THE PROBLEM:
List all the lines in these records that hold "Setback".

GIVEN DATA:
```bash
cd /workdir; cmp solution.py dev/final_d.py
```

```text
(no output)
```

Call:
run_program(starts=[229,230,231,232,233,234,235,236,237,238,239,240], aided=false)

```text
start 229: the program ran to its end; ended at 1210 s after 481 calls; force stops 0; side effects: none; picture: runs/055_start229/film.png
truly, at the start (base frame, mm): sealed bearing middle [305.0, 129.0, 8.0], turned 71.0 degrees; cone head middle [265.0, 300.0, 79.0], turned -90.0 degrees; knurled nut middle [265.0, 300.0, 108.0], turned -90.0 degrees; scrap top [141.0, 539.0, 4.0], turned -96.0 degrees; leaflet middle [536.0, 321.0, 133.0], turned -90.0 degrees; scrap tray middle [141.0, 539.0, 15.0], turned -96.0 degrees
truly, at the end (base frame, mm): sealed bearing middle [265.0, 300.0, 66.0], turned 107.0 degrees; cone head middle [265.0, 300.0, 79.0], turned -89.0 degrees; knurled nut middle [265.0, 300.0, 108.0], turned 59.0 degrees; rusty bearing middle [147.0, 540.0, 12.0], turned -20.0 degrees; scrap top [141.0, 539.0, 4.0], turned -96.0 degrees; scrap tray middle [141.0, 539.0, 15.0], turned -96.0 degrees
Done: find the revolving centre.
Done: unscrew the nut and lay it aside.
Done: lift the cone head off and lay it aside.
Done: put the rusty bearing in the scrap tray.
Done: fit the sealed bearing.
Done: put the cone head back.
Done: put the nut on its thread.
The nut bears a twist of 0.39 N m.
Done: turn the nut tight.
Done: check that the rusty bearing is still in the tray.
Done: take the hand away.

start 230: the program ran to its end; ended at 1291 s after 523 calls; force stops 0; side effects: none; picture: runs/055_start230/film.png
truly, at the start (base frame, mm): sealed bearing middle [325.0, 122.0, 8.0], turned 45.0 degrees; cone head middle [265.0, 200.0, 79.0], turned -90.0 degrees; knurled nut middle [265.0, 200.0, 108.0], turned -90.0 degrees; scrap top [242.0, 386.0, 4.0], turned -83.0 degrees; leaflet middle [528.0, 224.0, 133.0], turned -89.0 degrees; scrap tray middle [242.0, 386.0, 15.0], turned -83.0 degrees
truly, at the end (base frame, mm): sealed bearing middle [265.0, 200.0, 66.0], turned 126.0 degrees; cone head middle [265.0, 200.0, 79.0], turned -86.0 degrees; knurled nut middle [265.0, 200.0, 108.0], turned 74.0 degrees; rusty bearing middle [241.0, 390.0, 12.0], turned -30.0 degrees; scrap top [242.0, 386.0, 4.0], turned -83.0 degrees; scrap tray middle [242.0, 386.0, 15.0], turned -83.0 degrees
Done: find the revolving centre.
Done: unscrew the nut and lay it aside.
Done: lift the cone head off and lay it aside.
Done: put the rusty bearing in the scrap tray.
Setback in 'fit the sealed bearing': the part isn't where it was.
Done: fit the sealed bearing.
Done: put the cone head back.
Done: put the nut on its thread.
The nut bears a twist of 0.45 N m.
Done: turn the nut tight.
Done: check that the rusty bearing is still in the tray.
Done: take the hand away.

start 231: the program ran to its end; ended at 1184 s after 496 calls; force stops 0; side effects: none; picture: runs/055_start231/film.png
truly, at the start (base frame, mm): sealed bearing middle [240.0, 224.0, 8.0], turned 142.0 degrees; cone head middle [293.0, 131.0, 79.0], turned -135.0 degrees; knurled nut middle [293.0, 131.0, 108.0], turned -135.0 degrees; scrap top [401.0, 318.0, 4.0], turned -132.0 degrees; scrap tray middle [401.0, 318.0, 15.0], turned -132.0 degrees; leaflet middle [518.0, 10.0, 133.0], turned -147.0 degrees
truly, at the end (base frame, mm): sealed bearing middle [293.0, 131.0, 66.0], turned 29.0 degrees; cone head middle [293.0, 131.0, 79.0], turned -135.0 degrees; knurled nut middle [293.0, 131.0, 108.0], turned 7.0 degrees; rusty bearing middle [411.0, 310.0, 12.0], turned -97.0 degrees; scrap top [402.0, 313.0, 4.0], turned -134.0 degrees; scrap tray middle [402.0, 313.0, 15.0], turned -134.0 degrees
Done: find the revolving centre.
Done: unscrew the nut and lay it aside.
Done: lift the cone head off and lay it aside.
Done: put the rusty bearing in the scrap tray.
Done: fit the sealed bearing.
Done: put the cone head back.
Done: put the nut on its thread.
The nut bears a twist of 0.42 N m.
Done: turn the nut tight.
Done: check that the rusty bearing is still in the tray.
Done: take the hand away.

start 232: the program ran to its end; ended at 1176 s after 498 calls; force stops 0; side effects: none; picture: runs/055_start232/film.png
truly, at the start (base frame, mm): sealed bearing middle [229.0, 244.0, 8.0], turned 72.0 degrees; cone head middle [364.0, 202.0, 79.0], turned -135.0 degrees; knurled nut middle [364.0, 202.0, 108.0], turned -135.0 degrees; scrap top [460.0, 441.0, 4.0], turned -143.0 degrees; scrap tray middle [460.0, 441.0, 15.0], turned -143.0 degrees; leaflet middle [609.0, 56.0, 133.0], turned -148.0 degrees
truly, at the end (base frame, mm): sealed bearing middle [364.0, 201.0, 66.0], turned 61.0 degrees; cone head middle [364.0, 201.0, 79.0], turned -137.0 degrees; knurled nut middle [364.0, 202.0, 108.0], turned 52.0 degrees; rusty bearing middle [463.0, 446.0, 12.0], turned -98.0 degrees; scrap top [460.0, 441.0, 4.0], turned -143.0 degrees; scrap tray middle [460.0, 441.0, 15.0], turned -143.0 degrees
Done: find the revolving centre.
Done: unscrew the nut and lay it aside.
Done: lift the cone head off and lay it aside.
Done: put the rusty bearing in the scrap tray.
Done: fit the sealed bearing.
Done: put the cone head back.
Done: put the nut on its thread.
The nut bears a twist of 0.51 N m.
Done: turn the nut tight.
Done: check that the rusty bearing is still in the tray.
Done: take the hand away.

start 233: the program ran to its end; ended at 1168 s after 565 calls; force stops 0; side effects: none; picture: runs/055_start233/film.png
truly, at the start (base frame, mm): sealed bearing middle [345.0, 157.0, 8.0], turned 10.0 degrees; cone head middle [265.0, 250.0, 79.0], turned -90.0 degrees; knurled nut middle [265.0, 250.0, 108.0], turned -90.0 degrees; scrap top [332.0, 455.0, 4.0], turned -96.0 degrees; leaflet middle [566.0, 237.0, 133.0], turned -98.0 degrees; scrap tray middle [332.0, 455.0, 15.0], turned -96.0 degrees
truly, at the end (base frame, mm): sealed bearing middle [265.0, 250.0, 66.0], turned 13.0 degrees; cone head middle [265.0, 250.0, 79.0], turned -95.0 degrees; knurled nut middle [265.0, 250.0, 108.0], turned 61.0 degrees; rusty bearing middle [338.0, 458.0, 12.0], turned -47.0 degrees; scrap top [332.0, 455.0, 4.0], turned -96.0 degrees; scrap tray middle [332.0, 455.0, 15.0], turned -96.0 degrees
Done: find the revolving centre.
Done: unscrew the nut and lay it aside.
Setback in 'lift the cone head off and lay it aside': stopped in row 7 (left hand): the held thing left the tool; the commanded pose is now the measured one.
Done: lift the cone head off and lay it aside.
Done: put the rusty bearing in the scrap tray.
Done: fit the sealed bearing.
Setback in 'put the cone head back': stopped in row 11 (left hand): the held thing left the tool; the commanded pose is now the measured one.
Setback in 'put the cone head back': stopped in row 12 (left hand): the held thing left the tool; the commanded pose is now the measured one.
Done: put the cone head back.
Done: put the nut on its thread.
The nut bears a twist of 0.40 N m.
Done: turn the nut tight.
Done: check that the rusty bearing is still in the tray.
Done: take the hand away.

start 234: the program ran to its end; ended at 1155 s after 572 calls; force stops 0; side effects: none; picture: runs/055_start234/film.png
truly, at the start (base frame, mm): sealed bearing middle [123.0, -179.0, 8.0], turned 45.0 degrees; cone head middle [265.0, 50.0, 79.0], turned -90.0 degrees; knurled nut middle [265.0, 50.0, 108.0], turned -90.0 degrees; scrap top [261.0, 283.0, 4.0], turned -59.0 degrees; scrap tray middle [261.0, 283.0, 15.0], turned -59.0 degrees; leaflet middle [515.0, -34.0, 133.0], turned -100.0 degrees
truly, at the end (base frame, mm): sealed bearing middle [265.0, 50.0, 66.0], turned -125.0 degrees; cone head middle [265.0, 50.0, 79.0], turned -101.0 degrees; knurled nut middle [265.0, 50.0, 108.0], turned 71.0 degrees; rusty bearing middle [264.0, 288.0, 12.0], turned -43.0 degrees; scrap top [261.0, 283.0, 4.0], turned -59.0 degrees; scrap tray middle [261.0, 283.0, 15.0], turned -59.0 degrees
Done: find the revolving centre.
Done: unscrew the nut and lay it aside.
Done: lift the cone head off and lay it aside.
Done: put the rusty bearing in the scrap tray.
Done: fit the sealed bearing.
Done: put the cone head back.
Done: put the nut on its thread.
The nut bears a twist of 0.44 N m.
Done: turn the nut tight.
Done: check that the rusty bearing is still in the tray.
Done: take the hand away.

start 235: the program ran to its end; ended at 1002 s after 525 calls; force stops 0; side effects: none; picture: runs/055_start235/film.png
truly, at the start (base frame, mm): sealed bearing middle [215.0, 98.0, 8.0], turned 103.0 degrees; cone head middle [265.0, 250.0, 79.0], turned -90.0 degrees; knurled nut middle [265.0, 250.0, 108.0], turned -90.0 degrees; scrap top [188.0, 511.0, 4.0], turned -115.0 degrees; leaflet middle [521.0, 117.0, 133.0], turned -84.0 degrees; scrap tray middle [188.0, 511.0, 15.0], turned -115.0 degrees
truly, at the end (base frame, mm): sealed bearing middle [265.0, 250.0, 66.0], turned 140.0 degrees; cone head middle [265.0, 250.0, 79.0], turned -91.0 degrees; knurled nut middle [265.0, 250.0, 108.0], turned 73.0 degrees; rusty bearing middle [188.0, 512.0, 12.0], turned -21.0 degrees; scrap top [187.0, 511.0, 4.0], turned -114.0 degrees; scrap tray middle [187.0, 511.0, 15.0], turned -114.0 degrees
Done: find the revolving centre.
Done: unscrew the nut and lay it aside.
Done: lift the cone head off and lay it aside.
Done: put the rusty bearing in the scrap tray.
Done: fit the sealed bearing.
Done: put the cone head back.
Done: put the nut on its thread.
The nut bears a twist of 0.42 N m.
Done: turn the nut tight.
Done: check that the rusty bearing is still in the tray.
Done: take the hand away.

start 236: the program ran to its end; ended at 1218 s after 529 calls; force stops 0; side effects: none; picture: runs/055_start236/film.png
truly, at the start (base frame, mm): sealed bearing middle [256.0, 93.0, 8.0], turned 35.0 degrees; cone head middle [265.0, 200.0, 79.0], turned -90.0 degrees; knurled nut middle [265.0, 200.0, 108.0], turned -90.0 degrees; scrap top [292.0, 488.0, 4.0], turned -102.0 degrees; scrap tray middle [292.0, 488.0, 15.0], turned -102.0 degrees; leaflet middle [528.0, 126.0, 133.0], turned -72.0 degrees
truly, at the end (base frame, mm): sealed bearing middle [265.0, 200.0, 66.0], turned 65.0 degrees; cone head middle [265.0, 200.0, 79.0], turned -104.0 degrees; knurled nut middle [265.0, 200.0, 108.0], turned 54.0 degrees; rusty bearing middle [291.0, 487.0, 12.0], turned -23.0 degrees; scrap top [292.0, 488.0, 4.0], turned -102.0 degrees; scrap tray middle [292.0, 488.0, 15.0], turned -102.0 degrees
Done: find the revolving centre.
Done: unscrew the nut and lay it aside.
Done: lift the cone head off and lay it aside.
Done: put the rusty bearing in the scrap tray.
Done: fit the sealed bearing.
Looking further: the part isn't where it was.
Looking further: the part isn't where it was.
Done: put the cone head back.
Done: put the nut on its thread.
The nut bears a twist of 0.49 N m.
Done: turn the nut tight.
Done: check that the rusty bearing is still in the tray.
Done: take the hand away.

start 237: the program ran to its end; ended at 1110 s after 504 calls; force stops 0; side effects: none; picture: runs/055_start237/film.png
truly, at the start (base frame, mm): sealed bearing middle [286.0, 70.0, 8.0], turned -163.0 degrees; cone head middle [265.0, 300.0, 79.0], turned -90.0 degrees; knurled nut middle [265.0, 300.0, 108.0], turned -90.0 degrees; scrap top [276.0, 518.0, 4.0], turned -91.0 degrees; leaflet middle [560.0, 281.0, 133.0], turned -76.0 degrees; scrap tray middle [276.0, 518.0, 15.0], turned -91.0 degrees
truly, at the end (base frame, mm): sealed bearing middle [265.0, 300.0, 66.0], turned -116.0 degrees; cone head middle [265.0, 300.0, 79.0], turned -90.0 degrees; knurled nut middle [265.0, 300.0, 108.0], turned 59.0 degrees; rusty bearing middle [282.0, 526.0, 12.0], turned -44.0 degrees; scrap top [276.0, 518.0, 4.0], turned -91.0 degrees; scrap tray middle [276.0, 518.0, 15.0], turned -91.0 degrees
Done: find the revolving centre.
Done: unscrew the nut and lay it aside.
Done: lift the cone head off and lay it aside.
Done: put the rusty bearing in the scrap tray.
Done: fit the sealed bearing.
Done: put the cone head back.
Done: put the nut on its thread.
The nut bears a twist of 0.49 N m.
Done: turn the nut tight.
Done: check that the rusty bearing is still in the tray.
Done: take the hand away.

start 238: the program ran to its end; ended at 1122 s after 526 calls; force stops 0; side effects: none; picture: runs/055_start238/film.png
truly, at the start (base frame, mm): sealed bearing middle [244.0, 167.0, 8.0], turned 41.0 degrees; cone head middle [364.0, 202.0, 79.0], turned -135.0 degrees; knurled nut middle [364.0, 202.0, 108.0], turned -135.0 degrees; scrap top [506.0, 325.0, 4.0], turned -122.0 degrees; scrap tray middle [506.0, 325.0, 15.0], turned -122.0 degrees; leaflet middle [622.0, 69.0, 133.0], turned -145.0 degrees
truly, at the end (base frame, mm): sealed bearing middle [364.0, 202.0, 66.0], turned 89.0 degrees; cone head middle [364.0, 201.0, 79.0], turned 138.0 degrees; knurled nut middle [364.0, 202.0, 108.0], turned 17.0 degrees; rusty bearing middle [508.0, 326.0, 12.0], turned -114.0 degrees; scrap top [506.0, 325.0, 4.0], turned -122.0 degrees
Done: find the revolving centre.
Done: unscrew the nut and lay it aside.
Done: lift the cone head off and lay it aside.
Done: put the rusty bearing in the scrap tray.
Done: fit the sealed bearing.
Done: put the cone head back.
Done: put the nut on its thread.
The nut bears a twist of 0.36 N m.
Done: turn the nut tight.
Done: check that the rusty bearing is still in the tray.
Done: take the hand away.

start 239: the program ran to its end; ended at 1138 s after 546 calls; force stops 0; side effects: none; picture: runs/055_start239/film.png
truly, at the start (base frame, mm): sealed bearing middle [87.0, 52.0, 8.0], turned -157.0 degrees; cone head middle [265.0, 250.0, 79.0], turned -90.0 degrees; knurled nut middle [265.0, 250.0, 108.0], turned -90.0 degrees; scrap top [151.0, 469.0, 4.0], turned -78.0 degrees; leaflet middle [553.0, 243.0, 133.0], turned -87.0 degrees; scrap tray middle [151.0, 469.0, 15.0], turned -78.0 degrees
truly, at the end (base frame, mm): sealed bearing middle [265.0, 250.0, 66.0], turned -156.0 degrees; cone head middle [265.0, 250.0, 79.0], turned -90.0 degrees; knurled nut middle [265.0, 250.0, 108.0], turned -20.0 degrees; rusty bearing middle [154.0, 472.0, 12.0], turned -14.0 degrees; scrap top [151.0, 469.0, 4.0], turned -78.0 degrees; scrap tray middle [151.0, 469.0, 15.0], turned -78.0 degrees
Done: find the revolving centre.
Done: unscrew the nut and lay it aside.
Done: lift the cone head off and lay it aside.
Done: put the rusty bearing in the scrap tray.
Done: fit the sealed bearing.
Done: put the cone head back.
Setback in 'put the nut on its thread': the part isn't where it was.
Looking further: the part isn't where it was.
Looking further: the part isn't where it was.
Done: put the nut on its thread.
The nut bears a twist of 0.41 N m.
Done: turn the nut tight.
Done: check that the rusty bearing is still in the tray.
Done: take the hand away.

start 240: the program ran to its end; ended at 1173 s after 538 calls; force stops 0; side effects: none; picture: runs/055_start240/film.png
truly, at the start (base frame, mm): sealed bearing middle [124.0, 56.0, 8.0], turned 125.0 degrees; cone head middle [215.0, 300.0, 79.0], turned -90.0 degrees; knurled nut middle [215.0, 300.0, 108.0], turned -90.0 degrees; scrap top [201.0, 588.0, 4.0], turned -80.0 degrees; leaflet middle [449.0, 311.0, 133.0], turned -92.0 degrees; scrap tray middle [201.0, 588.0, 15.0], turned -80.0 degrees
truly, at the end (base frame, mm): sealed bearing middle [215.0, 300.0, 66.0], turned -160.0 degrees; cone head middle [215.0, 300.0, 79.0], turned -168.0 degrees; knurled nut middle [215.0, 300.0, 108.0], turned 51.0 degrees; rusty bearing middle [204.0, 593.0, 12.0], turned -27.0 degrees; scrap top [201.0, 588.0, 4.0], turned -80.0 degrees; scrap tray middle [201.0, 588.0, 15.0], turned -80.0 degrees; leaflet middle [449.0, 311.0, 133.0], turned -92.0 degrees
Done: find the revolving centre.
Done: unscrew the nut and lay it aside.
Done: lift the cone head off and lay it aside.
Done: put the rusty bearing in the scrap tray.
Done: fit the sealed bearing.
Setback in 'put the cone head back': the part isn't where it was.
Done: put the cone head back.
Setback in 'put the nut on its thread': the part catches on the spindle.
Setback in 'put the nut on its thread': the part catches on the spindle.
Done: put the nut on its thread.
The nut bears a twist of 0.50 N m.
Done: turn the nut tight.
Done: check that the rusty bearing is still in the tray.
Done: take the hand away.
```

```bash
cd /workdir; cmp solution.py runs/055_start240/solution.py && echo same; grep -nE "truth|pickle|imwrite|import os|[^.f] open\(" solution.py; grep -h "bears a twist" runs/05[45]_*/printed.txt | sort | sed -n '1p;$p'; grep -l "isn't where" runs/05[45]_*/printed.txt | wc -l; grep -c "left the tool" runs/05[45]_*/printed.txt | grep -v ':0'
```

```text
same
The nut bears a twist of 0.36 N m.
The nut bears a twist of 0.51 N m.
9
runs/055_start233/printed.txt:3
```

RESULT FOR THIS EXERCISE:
Setback in 'fit the sealed bearing': the part isn't where it was.
Setback in 'lift the cone head off and lay it aside': stopped in row 7 (left hand): the held thing left the tool; the commanded pose is now the measured one.
Setback in 'put the cone head back': stopped in row 11 (left hand): the held thing left the tool; the commanded pose is now the measured one.
Setback in 'put the cone head back': stopped in row 12 (left hand): the held thing left the tool; the commanded pose is now the measured one.
Setback in 'put the nut on its thread': the part isn't where it was.
Setback in 'put the cone head back': the part isn't where it was.
Setback in 'put the nut on its thread': the part catches on the spindle.
Setback in 'put the nut on its thread': the part catches on the spindle.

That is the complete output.